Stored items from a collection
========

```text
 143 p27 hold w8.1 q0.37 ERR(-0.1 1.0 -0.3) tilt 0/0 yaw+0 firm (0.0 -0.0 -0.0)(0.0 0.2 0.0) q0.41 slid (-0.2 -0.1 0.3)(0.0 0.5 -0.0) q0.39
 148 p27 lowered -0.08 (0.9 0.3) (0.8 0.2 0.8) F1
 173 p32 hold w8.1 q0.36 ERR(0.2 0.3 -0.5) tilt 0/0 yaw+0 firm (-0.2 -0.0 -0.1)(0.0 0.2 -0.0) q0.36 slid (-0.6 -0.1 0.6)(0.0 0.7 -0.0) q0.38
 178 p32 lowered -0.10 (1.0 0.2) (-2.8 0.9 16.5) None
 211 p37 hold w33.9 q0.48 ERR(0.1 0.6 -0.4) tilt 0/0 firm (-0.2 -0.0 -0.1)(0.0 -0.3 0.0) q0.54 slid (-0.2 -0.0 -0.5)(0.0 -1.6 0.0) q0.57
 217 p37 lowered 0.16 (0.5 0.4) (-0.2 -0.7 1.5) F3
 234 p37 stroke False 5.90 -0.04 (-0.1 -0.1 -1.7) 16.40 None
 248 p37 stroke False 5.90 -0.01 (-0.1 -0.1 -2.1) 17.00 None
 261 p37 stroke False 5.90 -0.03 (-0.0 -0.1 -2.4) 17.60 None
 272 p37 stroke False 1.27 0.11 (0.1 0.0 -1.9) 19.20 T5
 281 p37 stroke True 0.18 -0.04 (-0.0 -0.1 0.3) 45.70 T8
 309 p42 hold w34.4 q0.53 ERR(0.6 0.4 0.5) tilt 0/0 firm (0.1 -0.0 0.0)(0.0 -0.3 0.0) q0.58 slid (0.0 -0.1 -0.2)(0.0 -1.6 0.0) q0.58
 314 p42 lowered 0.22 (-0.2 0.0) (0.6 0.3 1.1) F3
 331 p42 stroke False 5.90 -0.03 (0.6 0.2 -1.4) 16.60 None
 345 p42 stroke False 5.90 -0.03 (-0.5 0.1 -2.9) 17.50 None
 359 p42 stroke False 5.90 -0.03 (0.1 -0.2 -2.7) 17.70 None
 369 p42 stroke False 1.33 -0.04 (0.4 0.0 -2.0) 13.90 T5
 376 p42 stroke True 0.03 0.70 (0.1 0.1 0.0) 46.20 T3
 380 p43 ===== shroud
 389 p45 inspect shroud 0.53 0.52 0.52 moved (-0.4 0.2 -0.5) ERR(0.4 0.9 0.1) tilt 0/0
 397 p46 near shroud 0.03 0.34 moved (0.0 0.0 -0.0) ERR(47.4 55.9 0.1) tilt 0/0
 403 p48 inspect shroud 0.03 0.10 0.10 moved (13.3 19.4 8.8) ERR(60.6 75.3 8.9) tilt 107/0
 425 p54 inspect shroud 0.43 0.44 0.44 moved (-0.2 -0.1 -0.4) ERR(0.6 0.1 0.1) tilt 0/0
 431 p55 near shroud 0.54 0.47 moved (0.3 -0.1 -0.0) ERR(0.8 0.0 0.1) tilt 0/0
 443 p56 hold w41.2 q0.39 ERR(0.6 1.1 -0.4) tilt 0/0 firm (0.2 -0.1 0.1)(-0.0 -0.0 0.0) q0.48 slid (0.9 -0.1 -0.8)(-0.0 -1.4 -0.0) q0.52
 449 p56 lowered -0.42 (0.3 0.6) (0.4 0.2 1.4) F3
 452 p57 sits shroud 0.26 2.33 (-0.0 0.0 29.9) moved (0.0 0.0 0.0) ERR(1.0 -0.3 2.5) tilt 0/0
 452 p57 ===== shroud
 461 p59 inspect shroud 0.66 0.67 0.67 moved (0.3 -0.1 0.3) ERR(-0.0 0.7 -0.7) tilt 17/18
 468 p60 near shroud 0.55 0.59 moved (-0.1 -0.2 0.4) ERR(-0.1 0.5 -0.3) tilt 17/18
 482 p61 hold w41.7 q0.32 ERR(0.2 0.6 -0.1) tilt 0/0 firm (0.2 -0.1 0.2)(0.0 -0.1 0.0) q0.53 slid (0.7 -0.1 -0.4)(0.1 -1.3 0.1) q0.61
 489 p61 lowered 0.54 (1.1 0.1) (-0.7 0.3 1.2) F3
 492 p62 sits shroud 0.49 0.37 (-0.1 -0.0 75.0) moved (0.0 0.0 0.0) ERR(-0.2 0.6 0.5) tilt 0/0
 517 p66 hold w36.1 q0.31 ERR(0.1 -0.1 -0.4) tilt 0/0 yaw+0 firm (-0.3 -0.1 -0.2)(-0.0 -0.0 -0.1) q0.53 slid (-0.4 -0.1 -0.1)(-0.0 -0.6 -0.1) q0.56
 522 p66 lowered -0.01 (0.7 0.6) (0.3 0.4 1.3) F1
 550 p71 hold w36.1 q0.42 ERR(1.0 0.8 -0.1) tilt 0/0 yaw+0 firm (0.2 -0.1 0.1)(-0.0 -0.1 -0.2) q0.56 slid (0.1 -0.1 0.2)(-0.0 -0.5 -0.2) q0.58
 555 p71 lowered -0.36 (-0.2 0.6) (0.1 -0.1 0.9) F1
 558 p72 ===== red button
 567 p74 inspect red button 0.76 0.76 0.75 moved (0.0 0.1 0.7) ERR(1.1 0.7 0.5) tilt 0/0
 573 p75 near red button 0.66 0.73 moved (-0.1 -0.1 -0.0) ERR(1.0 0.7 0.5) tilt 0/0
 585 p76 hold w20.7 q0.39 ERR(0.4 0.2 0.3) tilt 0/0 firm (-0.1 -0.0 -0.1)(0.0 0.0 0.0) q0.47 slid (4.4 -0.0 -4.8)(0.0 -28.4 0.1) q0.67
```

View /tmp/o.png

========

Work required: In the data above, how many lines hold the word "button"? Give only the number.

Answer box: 3